Japan's newest star: a chemist

Yesterday, the emperor awarded Nobel laureate Koichi Tanaka Japan's highest academic honor.

"It could be you!"

That message is resonating with Japanese of all stripes since a "salaryman" scientist won the Nobel Prize in chemistry last month.

The previously unknown Koichi Tanaka became the country's second-youngest Nobel winner, and the only recipient of the chemistry prize to have no more than a bachelor's degree. In a country where rank and prominence are usually determined by age, the 43-year-old chemist is breaking the mold and reaching a status usually reserved for pop stars and TV celebrities.

"I wish I were still single," jokes Mr. Tanaka. "When I see myself on television all the time, I can't believe it is me."

Tanaka's award came a day after another Japanese, Masatoshi Koshiba, won the Nobel in physics. Mr. Koshiba, a venerable scientist, pioneered work in detecting neutrinos, the universe's smallest particles, in supernovas billions of miles away.

But it is Tanaka who has captured Japan's imagination. His method for viewing molecules has led to the creation of new medicines, winning him Japan's 12th Nobel Prize. (He shared the award with John Fenn of Virginia Commonwealth University.)

Before the announcement, Tanaka was unknown in academic and government research circles. Even in his own technology company, Shimadzu, he was on the second rung from the bottom of the promotion ladder.

Now, he's a household name.

Tanaka's shy smile graces the covers of magazines, his endearingly awkward speaking style fills the airwaves, and his polite and open character is held up as a model of a lost Japan: humble, but technologically brilliant.

"He's young, but has old-style manners – a rare jewel in his affluent generation," swoons Tamayo Marukawa, a popular female newscaster for the Asahi TV channel.

But Tanaka is a reluctant celebrity. "To be honest, I wish everyone would leave me alone so that I could go back to the quiet life of family and research," he says.

Such sentiments are unlikely to be shared by Shimadzu, which is estima- ted to have reaped free publicity worth more than 1 billion yen ($8 million) since the awards were announced. Its share price has leaped by more than 50 percent.

Embarrassed by the lowly rank of their Nobel laureate, Shimadzu has promoted Tanaka to "fellow" and named a laboratory after him. Research societies that had never previously heard of Tanaka are clamoring to grant him honorary membership.

Belatedly making up for Japan's previous lack of interest in his discovery, Kyoto University has asked Tanaka to lecture, and yesterday, Emperor Akihito awarded him the Order of Culture, the nation's highest honor in the field of culture and academia.

The Tanaka phenomenon has been boosted by the laureate's charmingly ordinary personality. But it also reflects an obsession with the Nobel prizes in Japan and a broader craving for international recognition.

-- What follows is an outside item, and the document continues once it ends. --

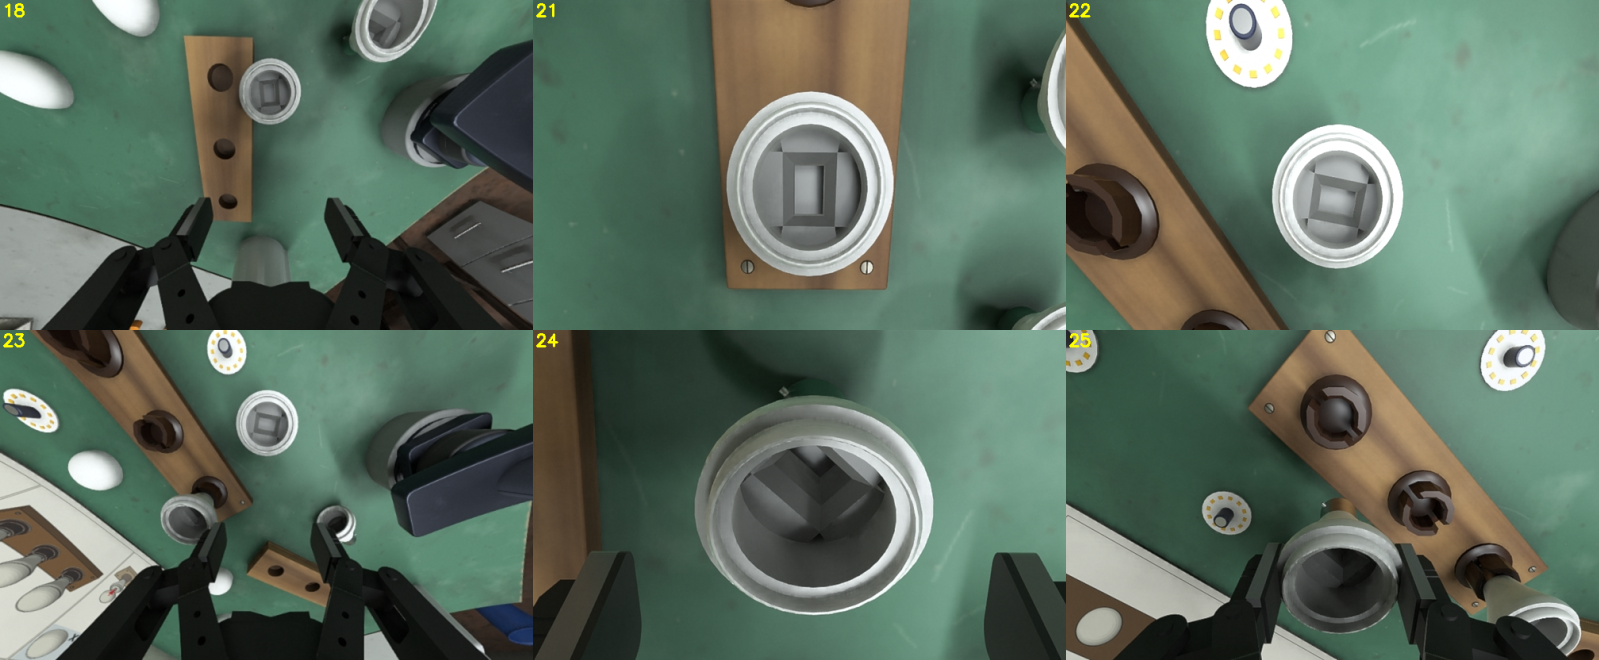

Last year, the Japanese government pledged that its scientists would win a staggering 30 Nobel prizes over 50 years – a five-fold increase on their record over the previous century.

To assist this drive, the Japan Society for the Promotion of Science set up an office at Stockholm's Karolinska Institute – the perfect base from which to lobby the Nobel Foundation.

At least one Swedish member complained that the prize-drive of the Japanese was posing "ethical problems" after members of the Nobel Foundation staff were invited for an expenses-paid trip to Tokyo.

Despite such criticisms, the effort seems to be paying off. Japan has won four Nobels in the past three years, and three straight in chemistry. For the government, this is the ideal way for Japan to shed it postwar image as a nation of imitators rather than creators.

But in Tanaka's case, the Nobel success has come despite the lack of official support – and perhaps this is why the country has reveled all the more in his achievement. Millions can relate to his pre-Nobel situation: a lowly corporate employee whose talents were largely unrecognized by the conservative, hierarchical domestic authorities.

And his success in being picked out by what Japan's media see as the most prestigious arbiter of international taste – the Nobel committee – has opened up a tiny window of possibility for others, even during Japan's difficult economic times.

"I am happy and think we can feel proud as Japanese," coffee-shop manager Takeshi Kubota told Reuters. "It makes me feel like trying harder, however tough things are these days."